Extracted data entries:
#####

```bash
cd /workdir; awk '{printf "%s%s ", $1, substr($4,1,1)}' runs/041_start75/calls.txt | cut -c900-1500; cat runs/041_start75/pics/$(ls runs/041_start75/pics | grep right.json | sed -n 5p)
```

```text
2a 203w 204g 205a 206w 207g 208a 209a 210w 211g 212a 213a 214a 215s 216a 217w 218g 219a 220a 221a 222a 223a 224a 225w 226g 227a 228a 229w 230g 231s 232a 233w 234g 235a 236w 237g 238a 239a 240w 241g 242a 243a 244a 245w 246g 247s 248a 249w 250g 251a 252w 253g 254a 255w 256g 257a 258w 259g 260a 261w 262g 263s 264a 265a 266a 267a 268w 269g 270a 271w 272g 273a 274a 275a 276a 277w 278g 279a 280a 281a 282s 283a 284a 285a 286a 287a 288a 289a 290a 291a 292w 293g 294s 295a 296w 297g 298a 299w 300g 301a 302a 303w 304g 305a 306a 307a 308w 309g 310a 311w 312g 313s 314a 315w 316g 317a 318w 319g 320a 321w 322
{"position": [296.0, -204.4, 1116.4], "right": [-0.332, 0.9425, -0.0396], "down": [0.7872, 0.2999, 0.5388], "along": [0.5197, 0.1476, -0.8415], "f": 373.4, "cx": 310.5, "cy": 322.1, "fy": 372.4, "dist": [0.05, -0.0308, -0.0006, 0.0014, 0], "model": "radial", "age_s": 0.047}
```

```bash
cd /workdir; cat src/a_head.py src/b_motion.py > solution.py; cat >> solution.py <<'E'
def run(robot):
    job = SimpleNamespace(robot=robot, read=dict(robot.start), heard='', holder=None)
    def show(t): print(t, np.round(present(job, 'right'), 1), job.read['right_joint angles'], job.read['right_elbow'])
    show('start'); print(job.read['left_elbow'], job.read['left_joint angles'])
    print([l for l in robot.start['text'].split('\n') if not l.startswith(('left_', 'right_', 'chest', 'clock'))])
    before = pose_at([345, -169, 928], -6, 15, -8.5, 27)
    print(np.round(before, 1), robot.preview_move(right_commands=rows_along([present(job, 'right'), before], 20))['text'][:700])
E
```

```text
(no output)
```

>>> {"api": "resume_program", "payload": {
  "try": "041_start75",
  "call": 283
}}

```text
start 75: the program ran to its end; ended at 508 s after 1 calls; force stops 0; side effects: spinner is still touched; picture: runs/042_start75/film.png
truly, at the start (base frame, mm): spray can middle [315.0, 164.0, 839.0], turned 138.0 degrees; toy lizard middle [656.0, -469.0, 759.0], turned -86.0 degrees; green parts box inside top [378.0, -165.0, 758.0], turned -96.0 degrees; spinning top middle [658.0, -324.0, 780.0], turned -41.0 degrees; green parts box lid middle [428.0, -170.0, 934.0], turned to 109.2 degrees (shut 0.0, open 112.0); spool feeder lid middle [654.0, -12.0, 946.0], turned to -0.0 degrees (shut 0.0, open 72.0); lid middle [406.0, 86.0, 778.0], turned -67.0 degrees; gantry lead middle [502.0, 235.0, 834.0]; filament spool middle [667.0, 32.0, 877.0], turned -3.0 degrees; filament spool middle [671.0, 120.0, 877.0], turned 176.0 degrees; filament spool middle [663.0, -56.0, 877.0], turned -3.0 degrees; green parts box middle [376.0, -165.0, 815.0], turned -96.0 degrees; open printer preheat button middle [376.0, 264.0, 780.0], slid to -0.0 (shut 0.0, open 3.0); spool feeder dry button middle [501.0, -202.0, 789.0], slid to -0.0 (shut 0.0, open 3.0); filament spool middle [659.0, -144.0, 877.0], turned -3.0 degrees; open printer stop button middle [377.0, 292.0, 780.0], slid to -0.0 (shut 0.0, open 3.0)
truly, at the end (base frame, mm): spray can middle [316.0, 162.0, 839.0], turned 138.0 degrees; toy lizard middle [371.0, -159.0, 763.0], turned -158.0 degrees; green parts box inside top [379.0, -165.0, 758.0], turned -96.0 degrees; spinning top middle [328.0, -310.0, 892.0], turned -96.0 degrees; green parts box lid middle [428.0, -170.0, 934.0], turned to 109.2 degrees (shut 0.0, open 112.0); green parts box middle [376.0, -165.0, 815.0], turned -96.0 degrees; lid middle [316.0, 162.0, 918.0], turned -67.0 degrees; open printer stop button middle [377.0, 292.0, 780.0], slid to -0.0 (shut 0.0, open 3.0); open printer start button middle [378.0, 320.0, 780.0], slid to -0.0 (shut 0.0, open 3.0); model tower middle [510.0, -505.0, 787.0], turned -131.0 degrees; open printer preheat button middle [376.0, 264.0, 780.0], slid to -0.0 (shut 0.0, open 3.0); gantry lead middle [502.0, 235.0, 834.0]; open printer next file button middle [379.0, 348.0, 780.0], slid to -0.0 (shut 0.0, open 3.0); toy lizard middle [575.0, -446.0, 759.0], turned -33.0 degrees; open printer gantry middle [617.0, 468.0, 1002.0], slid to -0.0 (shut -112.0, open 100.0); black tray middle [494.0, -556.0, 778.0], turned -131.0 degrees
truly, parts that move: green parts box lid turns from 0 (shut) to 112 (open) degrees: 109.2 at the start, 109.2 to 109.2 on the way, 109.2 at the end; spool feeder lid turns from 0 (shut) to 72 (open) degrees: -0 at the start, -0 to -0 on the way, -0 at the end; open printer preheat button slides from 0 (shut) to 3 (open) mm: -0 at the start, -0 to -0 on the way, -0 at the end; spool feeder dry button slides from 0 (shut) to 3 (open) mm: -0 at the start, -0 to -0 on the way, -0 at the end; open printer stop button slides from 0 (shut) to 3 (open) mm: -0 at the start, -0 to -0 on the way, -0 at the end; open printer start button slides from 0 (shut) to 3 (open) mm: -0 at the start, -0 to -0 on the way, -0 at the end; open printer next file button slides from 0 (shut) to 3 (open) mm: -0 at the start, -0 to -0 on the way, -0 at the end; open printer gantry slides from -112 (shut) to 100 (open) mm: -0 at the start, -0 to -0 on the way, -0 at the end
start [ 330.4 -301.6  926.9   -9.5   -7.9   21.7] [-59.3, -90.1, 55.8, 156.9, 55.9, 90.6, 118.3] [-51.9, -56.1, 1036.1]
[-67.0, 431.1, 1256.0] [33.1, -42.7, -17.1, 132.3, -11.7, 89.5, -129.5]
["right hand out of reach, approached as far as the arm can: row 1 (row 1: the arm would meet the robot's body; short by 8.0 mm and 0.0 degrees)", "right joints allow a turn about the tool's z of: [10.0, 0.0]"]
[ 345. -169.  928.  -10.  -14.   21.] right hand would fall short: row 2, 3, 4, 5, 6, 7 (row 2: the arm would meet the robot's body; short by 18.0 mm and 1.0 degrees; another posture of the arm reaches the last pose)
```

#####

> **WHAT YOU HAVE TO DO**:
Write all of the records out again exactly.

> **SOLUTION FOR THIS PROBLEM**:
```bash
cd /workdir; awk '{printf "%s%s ", $1, substr($4,1,1)}' runs/041_start75/calls.txt | cut -c900-1500; cat runs/041_start75/pics/$(ls runs/041_start75/pics | grep right.json | sed -n 5p)
```

```text
2a 203w 204g 205a 206w 207g 208a 209a 210w 211g 212a 213a 214a 215s 216a 217w 218g 219a 220a 221a 222a 223a 224a 225w 226g 227a 228a 229w 230g 231s 232a 233w 234g 235a 236w 237g 238a 239a 240w 241g 242a 243a 244a 245w 246g 247s 248a 249w 250g 251a 252w 253g 254a 255w 256g 257a 258w 259g 260a 261w 262g 263s 264a 265a 266a 267a 268w 269g 270a 271w 272g 273a 274a 275a 276a 277w 278g 279a 280a 281a 282s 283a 284a 285a 286a 287a 288a 289a 290a 291a 292w 293g 294s 295a 296w 297g 298a 299w 300g 301a 302a 303w 304g 305a 306a 307a 308w 309g 310a 311w 312g 313s 314a 315w 316g 317a 318w 319g 320a 321w 322
{"position": [296.0, -204.4, 1116.4], "right": [-0.332, 0.9425, -0.0396], "down": [0.7872, 0.2999, 0.5388], "along": [0.5197, 0.1476, -0.8415], "f": 373.4, "cx": 310.5, "cy": 322.1, "fy": 372.4, "dist": [0.05, -0.0308, -0.0006, 0.0014, 0], "model": "radial", "age_s": 0.047}
```

```bash
cd /workdir; cat src/a_head.py src/b_motion.py > solution.py; cat >> solution.py <<'E'
def run(robot):
    job = SimpleNamespace(robot=robot, read=dict(robot.start), heard='', holder=None)
    def show(t): print(t, np.round(present(job, 'right'), 1), job.read['right_joint angles'], job.read['right_elbow'])
    show('start'); print(job.read['left_elbow'], job.read['left_joint angles'])
    print([l for l in robot.start['text'].split('\n') if not l.startswith(('left_', 'right_', 'chest', 'clock'))])
    before = pose_at([345, -169, 928], -6, 15, -8.5, 27)
    print(np.round(before, 1), robot.preview_move(right_commands=rows_along([present(job, 'right'), before], 20))['text'][:700])
E
```

```text
(no output)
```

>>> {"api": "resume_program", "payload": {
  "try": "041_start75",
  "call": 283
}}

```text
start 75: the program ran to its end; ended at 508 s after 1 calls; force stops 0; side effects: spinner is still touched; picture: runs/042_start75/film.png
truly, at the start (base frame, mm): spray can middle [315.0, 164.0, 839.0], turned 138.0 degrees; toy lizard middle [656.0, -469.0, 759.0], turned -86.0 degrees; green parts box inside top [378.0, -165.0, 758.0], turned -96.0 degrees; spinning top middle [658.0, -324.0, 780.0], turned -41.0 degrees; green parts box lid middle [428.0, -170.0, 934.0], turned to 109.2 degrees (shut 0.0, open 112.0); spool feeder lid middle [654.0, -12.0, 946.0], turned to -0.0 degrees (shut 0.0, open 72.0); lid middle [406.0, 86.0, 778.0], turned -67.0 degrees; gantry lead middle [502.0, 235.0, 834.0]; filament spool middle [667.0, 32.0, 877.0], turned -3.0 degrees; filament spool middle [671.0, 120.0, 877.0], turned 176.0 degrees; filament spool middle [663.0, -56.0, 877.0], turned -3.0 degrees; green parts box middle [376.0, -165.0, 815.0], turned -96.0 degrees; open printer preheat button middle [376.0, 264.0, 780.0], slid to -0.0 (shut 0.0, open 3.0); spool feeder dry button middle [501.0, -202.0, 789.0], slid to -0.0 (shut 0.0, open 3.0); filament spool middle [659.0, -144.0, 877.0], turned -3.0 degrees; open printer stop button middle [377.0, 292.0, 780.0], slid to -0.0 (shut 0.0, open 3.0)
truly, at the end (base frame, mm): spray can middle [316.0, 162.0, 839.0], turned 138.0 degrees; toy lizard middle [371.0, -159.0, 763.0], turned -158.0 degrees; green parts box inside top [379.0, -165.0, 758.0], turned -96.0 degrees; spinning top middle [328.0, -310.0, 892.0], turned -96.0 degrees; green parts box lid middle [428.0, -170.0, 934.0], turned to 109.2 degrees (shut 0.0, open 112.0); green parts box middle [376.0, -165.0, 815.0], turned -96.0 degrees; lid middle [316.0, 162.0, 918.0], turned -67.0 degrees; open printer stop button middle [377.0, 292.0, 780.0], slid to -0.0 (shut 0.0, open 3.0); open printer start button middle [378.0, 320.0, 780.0], slid to -0.0 (shut 0.0, open 3.0); model tower middle [510.0, -505.0, 787.0], turned -131.0 degrees; open printer preheat button middle [376.0, 264.0, 780.0], slid to -0.0 (shut 0.0, open 3.0); gantry lead middle [502.0, 235.0, 834.0]; open printer next file button middle [379.0, 348.0, 780.0], slid to -0.0 (shut 0.0, open 3.0); toy lizard middle [575.0, -446.0, 759.0], turned -33.0 degrees; open printer gantry middle [617.0, 468.0, 1002.0], slid to -0.0 (shut -112.0, open 100.0); black tray middle [494.0, -556.0, 778.0], turned -131.0 degrees
truly, parts that move: green parts box lid turns from 0 (shut) to 112 (open) degrees: 109.2 at the start, 109.2 to 109.2 on the way, 109.2 at the end; spool feeder lid turns from 0 (shut) to 72 (open) degrees: -0 at the start, -0 to -0 on the way, -0 at the end; open printer preheat button slides from 0 (shut) to 3 (open) mm: -0 at the start, -0 to -0 on the way, -0 at the end; spool feeder dry button slides from 0 (shut) to 3 (open) mm: -0 at the start, -0 to -0 on the way, -0 at the end; open printer stop button slides from 0 (shut) to 3 (open) mm: -0 at the start, -0 to -0 on the way, -0 at the end; open printer start button slides from 0 (shut) to 3 (open) mm: -0 at the start, -0 to -0 on the way, -0 at the end; open printer next file button slides from 0 (shut) to 3 (open) mm: -0 at the start, -0 to -0 on the way, -0 at the end; open printer gantry slides from -112 (shut) to 100 (open) mm: -0 at the start, -0 to -0 on the way, -0 at the end
start [ 330.4 -301.6  926.9   -9.5   -7.9   21.7] [-59.3, -90.1, 55.8, 156.9, 55.9, 90.6, 118.3] [-51.9, -56.1, 1036.1]
[-67.0, 431.1, 1256.0] [33.1, -42.7, -17.1, 132.3, -11.7, 89.5, -129.5]
["right hand out of reach, approached as far as the arm can: row 1 (row 1: the arm would meet the robot's body; short by 8.0 mm and 0.0 degrees)", "right joints allow a turn about the tool's z of: [10.0, 0.0]"]
[ 345. -169.  928.  -10.  -14.   21.] right hand would fall short: row 2, 3, 4, 5, 6, 7 (row 2: the arm would meet the robot's body; short by 18.0 mm and 1.0 degrees; another posture of the arm reaches the last pose)
```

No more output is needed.